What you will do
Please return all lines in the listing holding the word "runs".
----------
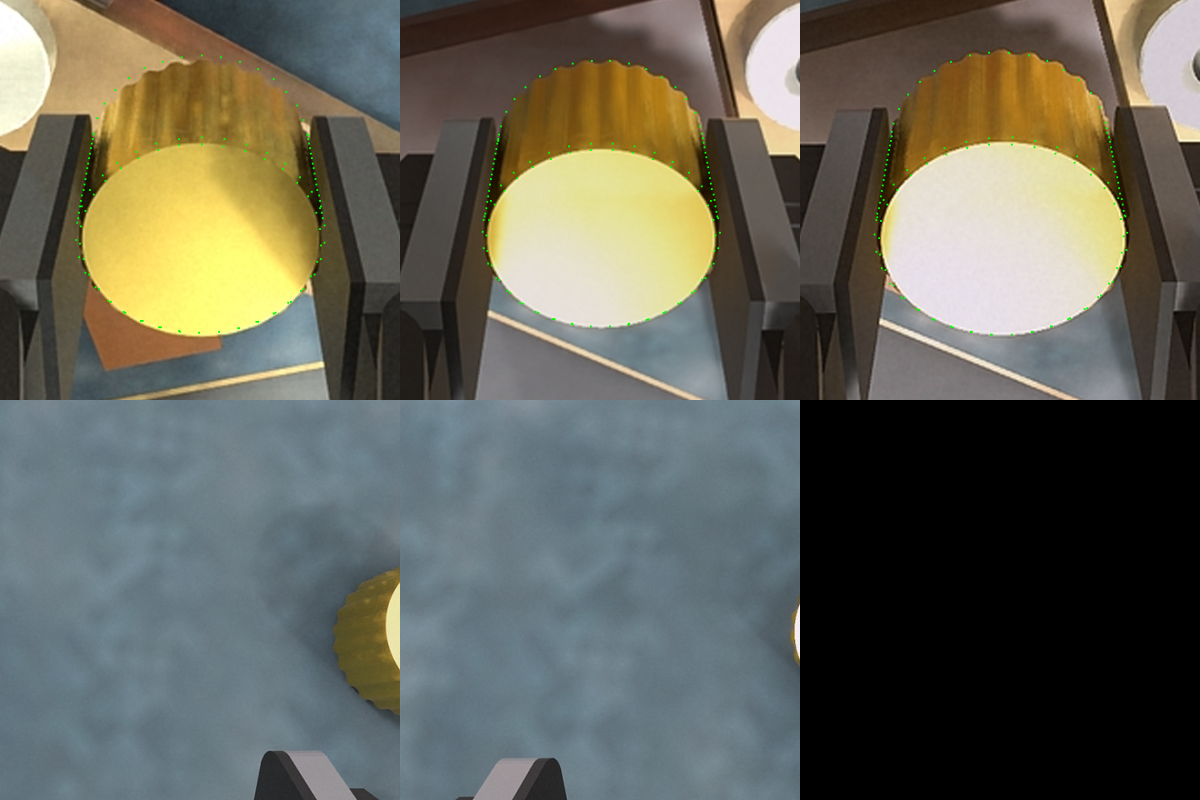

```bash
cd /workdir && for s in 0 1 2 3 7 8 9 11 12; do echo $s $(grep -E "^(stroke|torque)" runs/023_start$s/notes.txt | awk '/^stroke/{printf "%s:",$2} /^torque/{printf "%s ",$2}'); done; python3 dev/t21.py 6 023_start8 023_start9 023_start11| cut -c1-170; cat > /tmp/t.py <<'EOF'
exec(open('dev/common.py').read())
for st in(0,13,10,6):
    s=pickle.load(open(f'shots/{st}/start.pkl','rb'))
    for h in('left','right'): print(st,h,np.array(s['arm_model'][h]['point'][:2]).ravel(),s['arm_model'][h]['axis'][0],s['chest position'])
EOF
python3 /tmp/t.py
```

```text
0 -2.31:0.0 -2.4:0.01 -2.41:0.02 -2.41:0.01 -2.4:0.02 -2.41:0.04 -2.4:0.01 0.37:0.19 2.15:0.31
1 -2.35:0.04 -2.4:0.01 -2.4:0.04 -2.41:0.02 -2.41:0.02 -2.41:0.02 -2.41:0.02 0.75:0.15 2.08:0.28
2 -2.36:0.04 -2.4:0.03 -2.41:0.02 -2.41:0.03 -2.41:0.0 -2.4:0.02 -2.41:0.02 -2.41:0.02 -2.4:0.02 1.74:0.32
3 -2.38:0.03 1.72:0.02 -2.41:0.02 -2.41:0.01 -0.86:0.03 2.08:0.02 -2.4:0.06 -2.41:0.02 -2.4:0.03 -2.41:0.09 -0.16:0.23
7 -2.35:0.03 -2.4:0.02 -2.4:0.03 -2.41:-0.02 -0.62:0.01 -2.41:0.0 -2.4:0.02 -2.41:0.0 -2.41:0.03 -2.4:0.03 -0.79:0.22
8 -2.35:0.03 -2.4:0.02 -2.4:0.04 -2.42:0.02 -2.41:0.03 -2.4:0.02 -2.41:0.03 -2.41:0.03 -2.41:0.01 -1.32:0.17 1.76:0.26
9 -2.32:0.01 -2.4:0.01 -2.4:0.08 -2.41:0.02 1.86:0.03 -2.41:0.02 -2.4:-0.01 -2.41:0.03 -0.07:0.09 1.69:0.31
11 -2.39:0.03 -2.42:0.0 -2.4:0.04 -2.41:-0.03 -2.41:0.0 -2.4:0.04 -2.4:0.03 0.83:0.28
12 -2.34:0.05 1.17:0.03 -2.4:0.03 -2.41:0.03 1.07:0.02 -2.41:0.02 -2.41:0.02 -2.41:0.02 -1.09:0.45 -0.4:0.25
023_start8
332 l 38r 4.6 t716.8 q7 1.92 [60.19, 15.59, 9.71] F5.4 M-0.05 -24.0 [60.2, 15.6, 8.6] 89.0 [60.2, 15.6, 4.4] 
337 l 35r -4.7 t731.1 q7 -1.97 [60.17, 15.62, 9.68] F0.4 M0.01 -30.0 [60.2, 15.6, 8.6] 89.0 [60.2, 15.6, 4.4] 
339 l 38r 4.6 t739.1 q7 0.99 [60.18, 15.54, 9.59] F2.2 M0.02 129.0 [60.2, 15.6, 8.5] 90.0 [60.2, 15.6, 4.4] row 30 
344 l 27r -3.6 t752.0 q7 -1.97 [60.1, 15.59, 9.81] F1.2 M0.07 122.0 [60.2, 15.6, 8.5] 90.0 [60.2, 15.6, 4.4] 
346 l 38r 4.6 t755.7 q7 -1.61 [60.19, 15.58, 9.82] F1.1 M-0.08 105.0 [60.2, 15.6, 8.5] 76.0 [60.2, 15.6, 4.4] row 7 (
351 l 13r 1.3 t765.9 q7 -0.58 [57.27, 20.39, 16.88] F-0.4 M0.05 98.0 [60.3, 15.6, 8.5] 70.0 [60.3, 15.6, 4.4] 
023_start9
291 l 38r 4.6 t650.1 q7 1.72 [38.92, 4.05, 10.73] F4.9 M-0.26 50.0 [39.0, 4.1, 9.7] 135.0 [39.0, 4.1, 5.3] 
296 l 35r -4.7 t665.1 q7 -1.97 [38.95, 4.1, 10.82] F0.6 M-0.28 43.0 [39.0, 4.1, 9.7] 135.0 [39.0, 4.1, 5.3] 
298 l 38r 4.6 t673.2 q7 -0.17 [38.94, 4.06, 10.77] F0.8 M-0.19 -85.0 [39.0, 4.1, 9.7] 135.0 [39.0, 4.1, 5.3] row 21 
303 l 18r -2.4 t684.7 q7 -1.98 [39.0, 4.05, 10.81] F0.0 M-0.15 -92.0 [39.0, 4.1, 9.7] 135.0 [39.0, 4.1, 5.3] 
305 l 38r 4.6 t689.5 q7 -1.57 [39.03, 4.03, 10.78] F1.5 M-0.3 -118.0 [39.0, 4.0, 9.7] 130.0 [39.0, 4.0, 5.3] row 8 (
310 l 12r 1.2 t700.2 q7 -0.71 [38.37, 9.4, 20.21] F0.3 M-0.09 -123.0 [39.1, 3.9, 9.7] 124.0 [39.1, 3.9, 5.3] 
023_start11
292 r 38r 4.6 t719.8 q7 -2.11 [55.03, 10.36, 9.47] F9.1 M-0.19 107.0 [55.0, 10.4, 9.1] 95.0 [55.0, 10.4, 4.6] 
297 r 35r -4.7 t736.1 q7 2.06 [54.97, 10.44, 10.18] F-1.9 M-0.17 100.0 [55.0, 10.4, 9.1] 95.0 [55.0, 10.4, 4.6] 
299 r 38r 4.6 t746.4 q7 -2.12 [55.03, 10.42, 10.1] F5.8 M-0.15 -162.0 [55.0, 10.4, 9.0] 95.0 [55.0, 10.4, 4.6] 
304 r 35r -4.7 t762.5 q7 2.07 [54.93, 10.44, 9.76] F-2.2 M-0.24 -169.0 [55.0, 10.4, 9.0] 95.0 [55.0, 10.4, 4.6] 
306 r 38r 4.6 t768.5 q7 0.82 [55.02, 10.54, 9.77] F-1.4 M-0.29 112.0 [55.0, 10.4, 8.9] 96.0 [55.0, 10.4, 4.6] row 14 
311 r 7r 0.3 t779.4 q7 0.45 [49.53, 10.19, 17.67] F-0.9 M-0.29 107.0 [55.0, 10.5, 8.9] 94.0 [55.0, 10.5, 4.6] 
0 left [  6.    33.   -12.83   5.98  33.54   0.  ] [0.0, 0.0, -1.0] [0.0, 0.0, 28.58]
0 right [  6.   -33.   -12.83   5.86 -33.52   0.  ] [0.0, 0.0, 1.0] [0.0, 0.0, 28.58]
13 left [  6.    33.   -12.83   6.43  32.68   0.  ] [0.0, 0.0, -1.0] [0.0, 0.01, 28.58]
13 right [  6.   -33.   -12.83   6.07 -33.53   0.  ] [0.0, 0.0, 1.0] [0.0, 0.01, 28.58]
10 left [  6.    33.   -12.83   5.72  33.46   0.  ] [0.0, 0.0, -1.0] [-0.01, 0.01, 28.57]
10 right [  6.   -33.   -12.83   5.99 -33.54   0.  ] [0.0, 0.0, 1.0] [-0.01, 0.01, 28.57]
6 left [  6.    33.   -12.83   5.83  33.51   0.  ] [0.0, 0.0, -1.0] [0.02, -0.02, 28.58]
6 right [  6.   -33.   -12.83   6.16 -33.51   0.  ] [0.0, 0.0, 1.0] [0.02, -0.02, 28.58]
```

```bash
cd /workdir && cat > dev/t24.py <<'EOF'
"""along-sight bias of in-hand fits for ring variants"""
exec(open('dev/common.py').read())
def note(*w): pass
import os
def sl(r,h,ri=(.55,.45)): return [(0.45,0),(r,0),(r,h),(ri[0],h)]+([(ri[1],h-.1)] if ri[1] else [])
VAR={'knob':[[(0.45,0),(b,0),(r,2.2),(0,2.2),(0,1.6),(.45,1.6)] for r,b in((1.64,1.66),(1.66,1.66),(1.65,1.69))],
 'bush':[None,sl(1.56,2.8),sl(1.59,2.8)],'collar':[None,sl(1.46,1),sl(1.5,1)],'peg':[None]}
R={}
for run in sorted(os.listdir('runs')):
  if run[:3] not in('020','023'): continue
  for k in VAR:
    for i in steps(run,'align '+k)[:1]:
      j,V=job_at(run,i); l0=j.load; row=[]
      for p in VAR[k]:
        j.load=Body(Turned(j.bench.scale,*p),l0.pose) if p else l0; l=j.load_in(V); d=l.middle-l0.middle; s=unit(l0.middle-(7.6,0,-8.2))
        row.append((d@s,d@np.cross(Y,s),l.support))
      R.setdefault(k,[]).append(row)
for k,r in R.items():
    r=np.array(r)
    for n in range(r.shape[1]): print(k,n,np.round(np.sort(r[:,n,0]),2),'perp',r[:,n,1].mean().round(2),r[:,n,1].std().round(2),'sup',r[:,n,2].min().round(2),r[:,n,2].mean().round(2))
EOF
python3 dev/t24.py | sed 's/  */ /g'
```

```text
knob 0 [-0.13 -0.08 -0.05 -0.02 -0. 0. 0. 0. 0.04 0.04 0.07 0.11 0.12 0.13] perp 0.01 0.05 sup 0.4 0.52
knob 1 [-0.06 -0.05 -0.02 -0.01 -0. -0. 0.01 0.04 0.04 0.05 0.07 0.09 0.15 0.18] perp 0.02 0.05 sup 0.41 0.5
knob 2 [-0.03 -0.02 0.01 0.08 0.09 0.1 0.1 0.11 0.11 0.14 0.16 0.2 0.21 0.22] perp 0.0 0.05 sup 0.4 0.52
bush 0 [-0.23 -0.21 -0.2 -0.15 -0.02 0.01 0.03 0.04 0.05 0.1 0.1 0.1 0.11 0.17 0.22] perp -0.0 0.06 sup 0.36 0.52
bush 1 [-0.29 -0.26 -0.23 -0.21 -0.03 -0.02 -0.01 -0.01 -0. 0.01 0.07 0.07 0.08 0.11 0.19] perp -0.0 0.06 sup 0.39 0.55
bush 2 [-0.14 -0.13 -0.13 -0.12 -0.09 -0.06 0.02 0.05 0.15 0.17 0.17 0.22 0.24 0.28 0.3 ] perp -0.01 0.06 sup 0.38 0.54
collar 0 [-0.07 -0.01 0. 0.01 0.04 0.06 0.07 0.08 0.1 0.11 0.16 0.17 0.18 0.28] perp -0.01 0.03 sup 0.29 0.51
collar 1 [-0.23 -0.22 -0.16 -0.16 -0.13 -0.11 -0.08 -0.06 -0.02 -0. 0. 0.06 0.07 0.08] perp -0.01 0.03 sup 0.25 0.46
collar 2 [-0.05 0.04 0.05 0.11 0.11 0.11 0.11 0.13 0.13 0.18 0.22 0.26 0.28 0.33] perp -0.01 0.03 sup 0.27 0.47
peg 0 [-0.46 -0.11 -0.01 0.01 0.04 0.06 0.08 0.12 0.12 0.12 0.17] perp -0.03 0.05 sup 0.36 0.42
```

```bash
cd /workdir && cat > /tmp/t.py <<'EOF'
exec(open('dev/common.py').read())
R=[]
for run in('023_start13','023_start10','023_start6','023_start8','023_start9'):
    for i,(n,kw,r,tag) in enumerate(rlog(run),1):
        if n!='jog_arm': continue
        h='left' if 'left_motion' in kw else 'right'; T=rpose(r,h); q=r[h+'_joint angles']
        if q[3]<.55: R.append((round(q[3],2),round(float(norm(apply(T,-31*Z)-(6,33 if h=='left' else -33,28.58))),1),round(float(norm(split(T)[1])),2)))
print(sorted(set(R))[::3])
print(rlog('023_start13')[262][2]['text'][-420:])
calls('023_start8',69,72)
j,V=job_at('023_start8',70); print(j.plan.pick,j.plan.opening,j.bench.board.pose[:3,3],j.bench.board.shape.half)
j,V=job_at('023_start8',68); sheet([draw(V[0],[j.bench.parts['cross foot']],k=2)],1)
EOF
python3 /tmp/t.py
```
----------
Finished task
cd /workdir && for s in 0 1 2 3 7 8 9 11 12; do echo $s $(grep -E "^(stroke|torque)" runs/023_start$s/notes.txt | awk '/^stroke/{printf "%s:",$2} /^torque/{printf "%s ",$2}'); done; python3 dev/t21.py 6 023_start8 023_start9 023_start11| cut -c1-170; cat > /tmp/t.py <<'EOF'
for run in sorted(os.listdir('runs')):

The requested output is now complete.